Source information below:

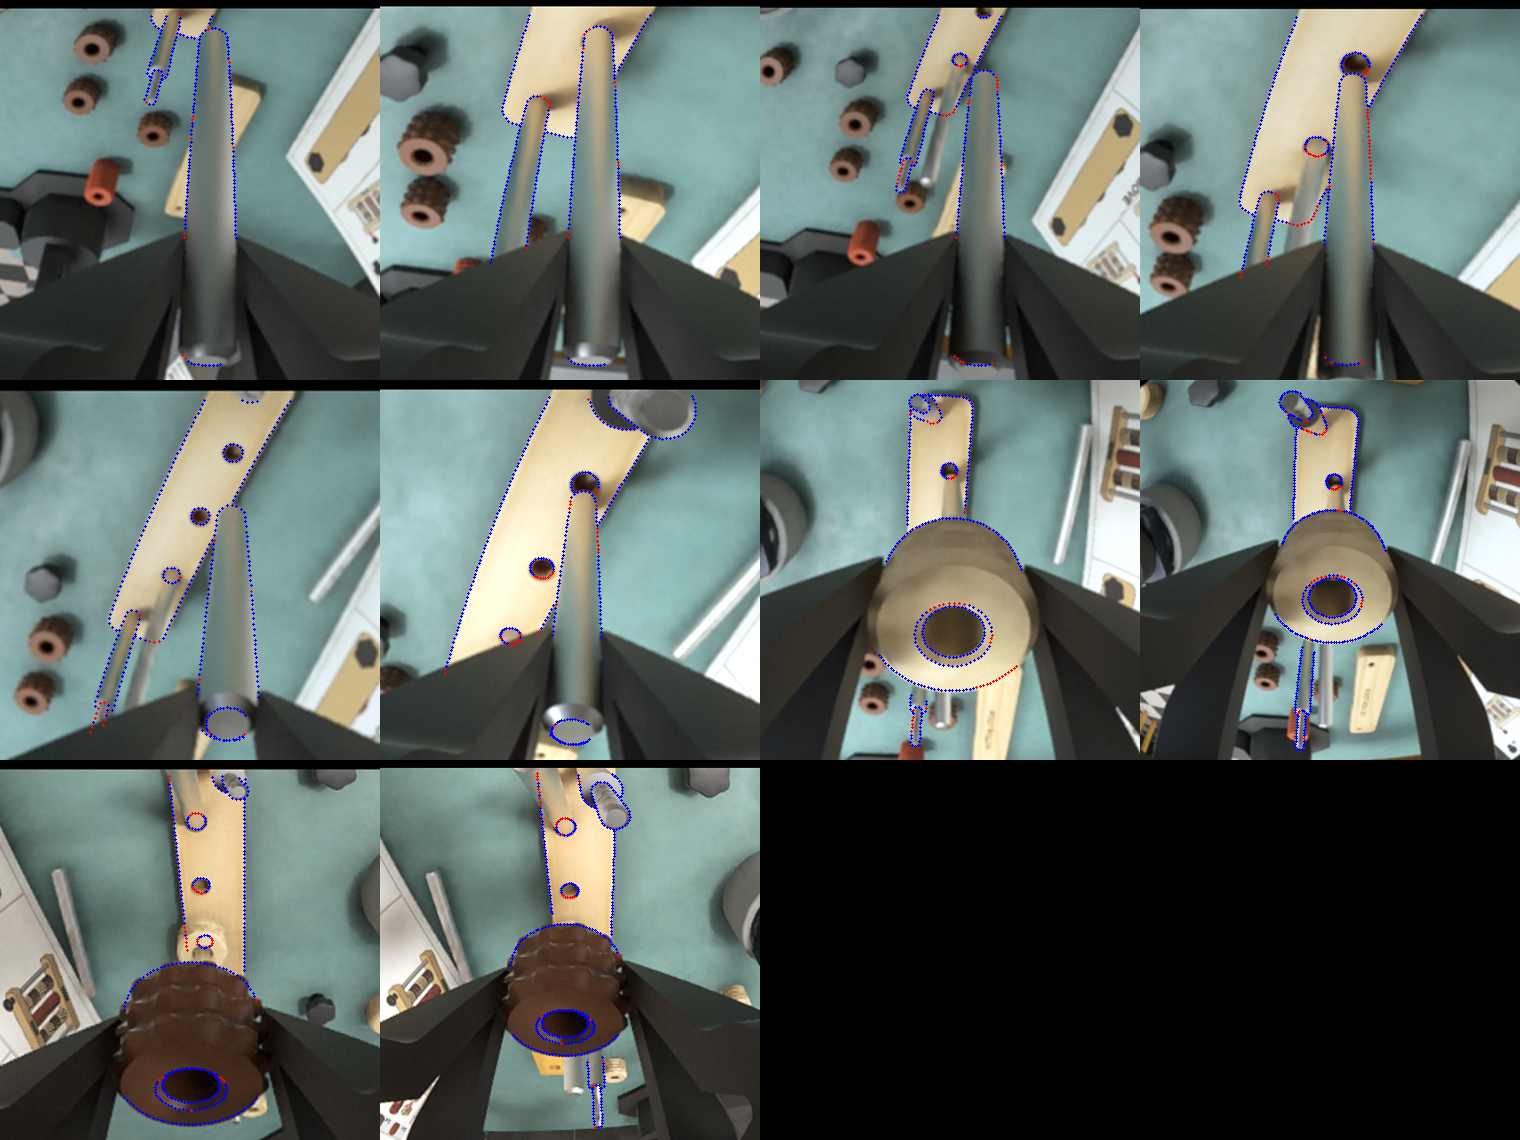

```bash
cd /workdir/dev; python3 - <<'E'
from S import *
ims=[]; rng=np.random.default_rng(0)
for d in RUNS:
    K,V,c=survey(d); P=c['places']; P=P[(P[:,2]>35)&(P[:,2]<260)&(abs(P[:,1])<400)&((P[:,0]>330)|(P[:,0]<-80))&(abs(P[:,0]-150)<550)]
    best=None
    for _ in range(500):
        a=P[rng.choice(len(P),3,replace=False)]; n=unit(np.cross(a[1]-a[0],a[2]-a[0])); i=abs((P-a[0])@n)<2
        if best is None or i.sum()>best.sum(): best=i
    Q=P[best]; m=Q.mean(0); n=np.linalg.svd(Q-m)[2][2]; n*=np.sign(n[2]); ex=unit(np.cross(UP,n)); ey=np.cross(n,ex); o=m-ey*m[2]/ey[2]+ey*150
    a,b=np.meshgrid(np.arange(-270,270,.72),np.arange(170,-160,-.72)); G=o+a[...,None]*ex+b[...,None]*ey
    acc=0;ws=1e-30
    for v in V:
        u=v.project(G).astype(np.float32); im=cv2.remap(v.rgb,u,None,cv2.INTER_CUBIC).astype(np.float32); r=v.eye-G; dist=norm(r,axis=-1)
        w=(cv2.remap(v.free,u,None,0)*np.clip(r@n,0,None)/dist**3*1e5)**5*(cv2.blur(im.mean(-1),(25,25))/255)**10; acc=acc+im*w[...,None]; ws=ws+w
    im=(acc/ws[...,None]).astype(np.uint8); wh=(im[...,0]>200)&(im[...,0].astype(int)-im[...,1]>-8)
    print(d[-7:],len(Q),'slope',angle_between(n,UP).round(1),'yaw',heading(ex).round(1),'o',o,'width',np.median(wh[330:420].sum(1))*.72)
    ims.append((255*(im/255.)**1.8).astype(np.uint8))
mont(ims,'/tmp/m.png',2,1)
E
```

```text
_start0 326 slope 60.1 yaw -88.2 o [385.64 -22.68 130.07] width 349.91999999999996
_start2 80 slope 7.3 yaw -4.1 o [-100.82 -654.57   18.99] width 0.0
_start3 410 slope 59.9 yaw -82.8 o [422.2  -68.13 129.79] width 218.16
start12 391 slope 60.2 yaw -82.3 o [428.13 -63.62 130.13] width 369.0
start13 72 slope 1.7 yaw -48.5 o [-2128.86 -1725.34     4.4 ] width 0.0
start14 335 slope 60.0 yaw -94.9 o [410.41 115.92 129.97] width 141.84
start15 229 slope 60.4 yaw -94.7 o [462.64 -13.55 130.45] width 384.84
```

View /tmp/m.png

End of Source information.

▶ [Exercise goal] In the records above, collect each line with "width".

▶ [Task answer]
    print(d[-7:],len(Q),'slope',angle_between(n,UP).round(1),'yaw',heading(ex).round(1),'o',o,'width',np.median(wh[330:420].sum(1))*.72)
_start0 326 slope 60.1 yaw -88.2 o [385.64 -22.68 130.07] width 349.91999999999996
_start2 80 slope 7.3 yaw -4.1 o [-100.82 -654.57   18.99] width 0.0
_start3 410 slope 59.9 yaw -82.8 o [422.2  -68.13 129.79] width 218.16
start12 391 slope 60.2 yaw -82.3 o [428.13 -63.62 130.13] width 369.0
start13 72 slope 1.7 yaw -48.5 o [-2128.86 -1725.34     4.4 ] width 0.0
start14 335 slope 60.0 yaw -94.9 o [410.41 115.92 129.97] width 141.84
start15 229 slope 60.4 yaw -94.7 o [462.64 -13.55 130.45] width 384.84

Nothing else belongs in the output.